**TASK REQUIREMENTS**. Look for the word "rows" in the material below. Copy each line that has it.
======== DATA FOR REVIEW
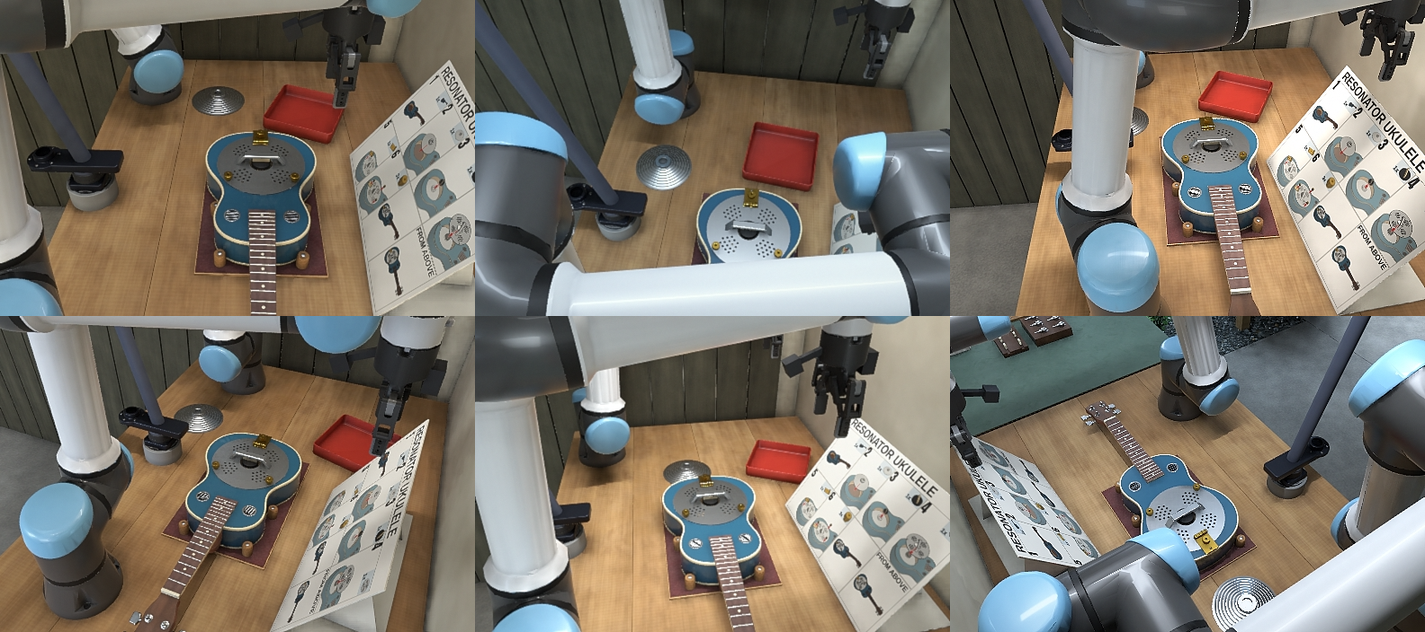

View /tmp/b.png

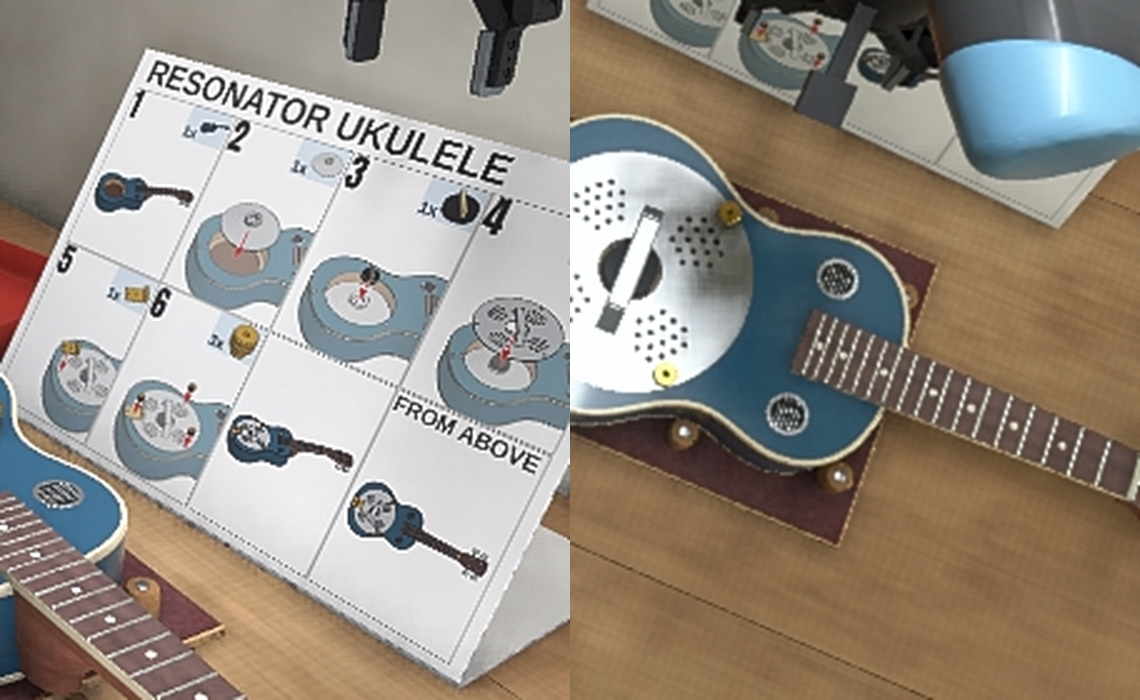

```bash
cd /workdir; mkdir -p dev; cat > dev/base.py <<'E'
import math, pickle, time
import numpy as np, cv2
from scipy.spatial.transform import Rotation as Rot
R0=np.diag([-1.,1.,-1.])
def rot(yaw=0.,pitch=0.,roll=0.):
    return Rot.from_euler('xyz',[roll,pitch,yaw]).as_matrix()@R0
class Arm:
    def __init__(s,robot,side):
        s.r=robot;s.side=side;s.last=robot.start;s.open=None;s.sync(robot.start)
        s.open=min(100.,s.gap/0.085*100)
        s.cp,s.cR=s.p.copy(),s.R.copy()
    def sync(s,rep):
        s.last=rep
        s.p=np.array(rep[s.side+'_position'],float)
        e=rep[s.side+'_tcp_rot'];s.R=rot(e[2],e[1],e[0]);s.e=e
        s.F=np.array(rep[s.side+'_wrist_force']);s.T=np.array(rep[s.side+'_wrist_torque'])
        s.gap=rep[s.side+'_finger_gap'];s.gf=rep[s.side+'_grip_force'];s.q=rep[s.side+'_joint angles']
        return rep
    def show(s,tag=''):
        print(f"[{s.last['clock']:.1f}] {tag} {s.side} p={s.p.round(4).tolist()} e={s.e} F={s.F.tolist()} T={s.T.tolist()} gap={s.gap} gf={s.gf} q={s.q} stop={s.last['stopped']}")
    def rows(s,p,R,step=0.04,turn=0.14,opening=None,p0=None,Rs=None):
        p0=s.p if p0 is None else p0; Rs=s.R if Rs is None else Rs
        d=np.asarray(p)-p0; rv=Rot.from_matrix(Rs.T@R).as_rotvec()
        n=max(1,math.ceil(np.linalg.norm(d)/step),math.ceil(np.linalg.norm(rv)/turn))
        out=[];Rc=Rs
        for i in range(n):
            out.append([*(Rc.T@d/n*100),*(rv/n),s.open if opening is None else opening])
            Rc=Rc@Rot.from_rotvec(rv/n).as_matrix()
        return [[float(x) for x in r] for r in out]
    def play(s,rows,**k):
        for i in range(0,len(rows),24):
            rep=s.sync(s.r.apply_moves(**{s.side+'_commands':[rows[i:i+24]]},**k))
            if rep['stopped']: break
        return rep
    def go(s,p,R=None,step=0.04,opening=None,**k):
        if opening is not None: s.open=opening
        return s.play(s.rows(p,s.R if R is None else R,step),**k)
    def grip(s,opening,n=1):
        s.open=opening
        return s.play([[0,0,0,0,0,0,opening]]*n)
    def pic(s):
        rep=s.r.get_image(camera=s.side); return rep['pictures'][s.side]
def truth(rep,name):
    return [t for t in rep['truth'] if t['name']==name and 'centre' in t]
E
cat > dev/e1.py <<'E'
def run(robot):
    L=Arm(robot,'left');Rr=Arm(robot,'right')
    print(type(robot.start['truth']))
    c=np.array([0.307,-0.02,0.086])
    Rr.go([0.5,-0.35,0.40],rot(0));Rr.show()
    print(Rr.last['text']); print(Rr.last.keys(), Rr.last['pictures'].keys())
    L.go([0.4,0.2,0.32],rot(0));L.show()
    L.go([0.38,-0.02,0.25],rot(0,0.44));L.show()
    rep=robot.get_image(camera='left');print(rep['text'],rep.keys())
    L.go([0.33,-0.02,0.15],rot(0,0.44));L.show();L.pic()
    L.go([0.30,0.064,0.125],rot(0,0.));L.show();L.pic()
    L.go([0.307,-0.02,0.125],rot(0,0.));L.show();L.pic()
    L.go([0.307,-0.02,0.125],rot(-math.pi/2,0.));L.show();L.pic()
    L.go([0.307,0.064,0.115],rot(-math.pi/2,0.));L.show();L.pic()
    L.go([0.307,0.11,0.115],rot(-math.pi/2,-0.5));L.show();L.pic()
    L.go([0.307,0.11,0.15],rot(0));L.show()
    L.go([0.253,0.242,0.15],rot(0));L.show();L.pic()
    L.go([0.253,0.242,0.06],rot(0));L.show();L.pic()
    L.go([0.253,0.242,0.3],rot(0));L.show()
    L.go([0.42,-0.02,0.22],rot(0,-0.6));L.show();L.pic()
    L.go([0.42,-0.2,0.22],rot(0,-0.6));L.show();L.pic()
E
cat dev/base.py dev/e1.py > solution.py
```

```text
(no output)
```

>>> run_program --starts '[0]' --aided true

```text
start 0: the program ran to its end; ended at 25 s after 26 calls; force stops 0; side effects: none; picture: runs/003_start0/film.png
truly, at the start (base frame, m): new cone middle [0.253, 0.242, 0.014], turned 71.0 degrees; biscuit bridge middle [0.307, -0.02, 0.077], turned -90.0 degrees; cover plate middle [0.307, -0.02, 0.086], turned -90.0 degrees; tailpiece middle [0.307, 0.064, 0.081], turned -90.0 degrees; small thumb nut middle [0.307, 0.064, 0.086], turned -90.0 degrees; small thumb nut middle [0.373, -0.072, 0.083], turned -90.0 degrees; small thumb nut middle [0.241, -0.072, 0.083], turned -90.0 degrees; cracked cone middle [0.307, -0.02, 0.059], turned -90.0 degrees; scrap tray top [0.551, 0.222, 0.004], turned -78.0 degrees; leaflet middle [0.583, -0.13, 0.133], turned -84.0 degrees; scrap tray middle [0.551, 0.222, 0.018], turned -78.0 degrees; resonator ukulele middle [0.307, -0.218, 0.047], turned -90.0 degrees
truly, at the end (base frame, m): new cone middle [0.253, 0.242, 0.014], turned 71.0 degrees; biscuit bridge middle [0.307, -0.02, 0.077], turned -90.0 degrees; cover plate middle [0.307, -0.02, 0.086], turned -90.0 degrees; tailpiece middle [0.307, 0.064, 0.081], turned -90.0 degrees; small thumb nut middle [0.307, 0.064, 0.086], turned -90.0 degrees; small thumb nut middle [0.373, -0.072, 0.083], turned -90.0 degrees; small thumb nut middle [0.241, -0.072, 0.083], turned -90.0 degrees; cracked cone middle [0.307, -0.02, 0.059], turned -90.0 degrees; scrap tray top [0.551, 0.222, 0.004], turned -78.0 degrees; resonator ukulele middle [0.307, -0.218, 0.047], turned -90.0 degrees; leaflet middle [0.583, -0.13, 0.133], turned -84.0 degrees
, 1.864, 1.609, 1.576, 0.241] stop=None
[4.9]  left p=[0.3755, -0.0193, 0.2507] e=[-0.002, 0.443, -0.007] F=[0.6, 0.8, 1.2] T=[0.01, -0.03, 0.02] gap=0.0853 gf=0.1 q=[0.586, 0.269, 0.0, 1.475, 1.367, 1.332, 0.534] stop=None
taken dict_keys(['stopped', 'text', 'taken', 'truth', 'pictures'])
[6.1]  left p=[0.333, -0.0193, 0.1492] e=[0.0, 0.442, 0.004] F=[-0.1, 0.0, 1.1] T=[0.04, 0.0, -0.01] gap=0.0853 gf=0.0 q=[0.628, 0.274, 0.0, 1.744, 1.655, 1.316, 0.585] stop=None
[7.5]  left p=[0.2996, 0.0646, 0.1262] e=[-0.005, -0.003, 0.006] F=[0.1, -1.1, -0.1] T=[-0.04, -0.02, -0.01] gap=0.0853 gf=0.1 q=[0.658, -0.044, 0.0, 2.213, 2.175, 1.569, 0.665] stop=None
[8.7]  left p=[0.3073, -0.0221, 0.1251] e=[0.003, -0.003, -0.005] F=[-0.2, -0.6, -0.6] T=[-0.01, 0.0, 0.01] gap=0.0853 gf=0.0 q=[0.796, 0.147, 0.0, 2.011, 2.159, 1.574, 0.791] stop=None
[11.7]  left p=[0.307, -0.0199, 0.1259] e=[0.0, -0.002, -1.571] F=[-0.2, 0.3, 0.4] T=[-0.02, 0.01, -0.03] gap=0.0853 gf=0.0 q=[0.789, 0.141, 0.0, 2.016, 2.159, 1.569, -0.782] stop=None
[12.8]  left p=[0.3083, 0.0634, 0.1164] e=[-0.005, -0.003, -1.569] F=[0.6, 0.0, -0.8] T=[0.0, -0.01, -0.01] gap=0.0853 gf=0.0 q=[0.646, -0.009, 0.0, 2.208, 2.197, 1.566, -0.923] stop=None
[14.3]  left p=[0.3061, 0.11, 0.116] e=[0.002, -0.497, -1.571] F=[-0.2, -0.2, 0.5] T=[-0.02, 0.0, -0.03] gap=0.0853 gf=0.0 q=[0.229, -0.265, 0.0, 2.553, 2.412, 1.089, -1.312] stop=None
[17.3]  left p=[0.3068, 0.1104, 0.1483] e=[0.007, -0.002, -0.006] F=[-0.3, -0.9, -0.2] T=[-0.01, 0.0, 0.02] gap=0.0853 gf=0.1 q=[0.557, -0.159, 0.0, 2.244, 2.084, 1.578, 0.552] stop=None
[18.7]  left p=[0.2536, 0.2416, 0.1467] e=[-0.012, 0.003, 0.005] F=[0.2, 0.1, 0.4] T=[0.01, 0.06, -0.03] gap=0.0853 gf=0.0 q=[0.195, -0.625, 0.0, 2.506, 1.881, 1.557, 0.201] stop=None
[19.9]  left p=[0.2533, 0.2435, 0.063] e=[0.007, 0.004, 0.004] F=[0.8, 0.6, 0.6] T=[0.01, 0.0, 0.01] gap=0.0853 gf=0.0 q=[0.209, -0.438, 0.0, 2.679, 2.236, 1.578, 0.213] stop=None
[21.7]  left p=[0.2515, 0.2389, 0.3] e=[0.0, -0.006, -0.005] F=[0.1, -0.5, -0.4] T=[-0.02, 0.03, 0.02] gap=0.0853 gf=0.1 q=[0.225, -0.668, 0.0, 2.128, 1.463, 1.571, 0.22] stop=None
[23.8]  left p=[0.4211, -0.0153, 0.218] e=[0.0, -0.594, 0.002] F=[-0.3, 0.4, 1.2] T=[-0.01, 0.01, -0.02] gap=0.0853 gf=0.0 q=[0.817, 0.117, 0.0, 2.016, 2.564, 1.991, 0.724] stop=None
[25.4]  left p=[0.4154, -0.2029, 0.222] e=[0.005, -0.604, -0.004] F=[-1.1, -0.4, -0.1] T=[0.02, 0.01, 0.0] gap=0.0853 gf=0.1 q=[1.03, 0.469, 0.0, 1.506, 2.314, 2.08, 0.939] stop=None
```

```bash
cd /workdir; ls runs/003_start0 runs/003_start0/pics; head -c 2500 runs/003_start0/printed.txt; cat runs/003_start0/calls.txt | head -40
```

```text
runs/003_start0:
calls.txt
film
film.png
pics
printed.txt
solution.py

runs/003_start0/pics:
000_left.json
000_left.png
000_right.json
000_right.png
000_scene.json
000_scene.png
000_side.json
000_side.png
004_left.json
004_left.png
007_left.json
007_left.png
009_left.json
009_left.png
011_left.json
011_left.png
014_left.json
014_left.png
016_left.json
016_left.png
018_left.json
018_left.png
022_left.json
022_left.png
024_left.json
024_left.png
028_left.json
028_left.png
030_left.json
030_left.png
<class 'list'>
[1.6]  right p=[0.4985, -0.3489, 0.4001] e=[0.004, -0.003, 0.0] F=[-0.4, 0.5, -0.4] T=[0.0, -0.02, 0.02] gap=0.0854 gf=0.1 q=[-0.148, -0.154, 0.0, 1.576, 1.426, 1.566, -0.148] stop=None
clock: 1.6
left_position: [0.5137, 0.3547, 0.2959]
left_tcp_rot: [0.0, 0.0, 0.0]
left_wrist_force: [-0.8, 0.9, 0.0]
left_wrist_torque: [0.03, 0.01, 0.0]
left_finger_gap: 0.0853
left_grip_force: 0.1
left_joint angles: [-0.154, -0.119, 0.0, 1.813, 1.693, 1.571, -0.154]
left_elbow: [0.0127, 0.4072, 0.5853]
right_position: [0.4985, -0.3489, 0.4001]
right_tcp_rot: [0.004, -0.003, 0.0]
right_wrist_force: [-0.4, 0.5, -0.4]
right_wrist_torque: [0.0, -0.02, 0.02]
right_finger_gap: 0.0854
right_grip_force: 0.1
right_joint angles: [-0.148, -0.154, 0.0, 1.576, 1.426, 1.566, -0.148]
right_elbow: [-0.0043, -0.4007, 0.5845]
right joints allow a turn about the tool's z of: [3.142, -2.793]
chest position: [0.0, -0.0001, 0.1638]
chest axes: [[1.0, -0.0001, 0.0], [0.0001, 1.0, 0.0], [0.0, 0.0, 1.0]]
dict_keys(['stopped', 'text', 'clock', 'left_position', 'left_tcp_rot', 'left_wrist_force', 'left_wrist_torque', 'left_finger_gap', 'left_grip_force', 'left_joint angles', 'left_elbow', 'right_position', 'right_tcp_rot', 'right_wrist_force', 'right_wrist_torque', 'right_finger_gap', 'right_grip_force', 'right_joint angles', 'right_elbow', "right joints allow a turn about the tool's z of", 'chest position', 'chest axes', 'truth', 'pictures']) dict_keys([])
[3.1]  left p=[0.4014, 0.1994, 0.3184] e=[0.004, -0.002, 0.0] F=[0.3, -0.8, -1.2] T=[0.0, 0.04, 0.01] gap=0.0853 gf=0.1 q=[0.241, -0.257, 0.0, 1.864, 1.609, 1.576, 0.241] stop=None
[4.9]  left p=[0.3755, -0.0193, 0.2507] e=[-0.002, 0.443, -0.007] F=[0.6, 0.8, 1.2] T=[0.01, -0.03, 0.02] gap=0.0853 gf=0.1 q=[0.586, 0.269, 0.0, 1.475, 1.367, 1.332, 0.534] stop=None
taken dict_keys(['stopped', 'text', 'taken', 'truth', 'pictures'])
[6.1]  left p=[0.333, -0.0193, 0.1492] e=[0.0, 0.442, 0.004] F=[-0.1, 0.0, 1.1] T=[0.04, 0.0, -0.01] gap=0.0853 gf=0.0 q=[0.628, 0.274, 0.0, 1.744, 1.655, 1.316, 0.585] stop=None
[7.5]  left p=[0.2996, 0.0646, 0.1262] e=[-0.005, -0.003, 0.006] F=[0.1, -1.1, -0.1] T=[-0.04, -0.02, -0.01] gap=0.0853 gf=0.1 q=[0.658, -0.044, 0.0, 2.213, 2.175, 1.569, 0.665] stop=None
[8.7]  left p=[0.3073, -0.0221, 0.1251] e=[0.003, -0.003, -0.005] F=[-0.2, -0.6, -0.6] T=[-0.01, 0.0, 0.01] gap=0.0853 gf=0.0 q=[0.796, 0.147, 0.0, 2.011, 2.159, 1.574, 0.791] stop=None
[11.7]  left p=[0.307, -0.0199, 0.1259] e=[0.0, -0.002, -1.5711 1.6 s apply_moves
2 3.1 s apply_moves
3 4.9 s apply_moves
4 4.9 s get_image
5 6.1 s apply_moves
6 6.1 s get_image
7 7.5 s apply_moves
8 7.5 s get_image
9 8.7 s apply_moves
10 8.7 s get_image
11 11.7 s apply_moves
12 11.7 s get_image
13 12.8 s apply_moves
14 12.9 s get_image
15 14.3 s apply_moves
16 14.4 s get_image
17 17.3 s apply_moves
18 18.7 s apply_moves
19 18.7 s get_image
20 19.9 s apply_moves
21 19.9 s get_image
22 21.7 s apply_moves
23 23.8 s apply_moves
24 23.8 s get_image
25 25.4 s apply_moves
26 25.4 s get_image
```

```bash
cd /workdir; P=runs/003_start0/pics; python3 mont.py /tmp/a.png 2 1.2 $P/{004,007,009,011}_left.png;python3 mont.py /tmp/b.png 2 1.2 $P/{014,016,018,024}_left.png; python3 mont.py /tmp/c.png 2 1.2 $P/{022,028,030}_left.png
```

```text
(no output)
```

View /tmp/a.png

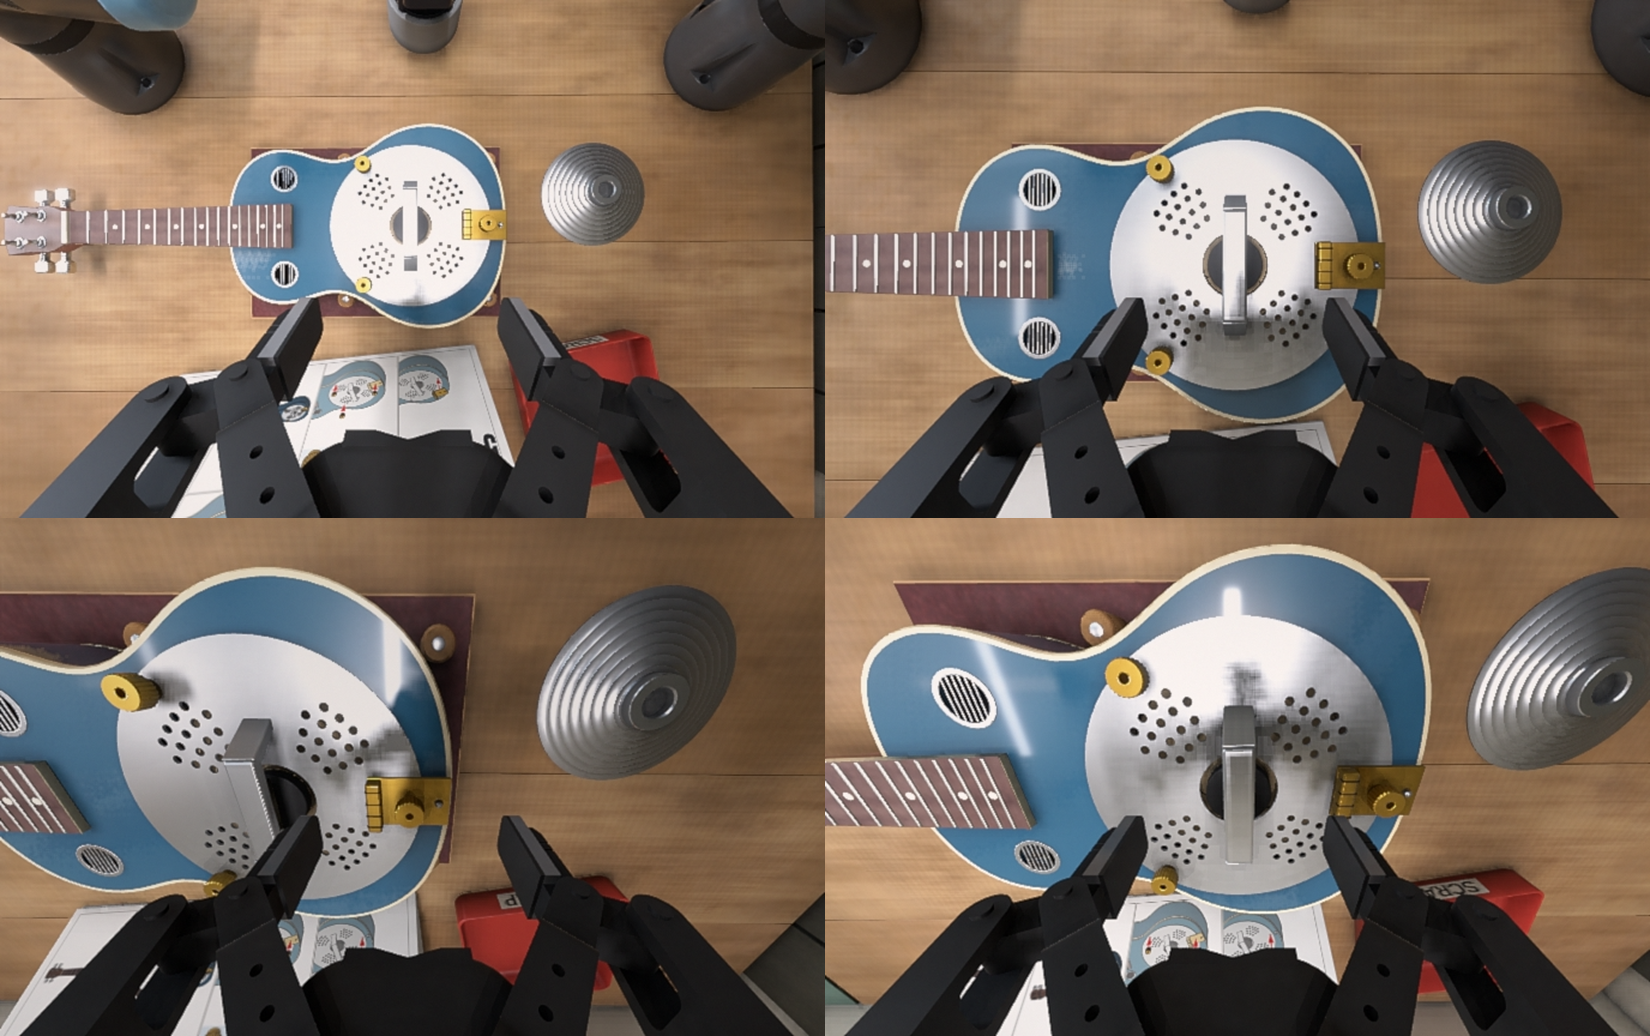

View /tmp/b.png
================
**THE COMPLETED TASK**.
    def rows(s,p,R,step=0.04,turn=0.14,opening=None,p0=None,Rs=None):
    def play(s,rows,**k):
        for i in range(0,len(rows),24):
            rep=s.sync(s.r.apply_moves(**{s.side+'_commands':[rows[i:i+24]]},**k))
        return s.play(s.rows(p,s.R if R is None else R,step),**k)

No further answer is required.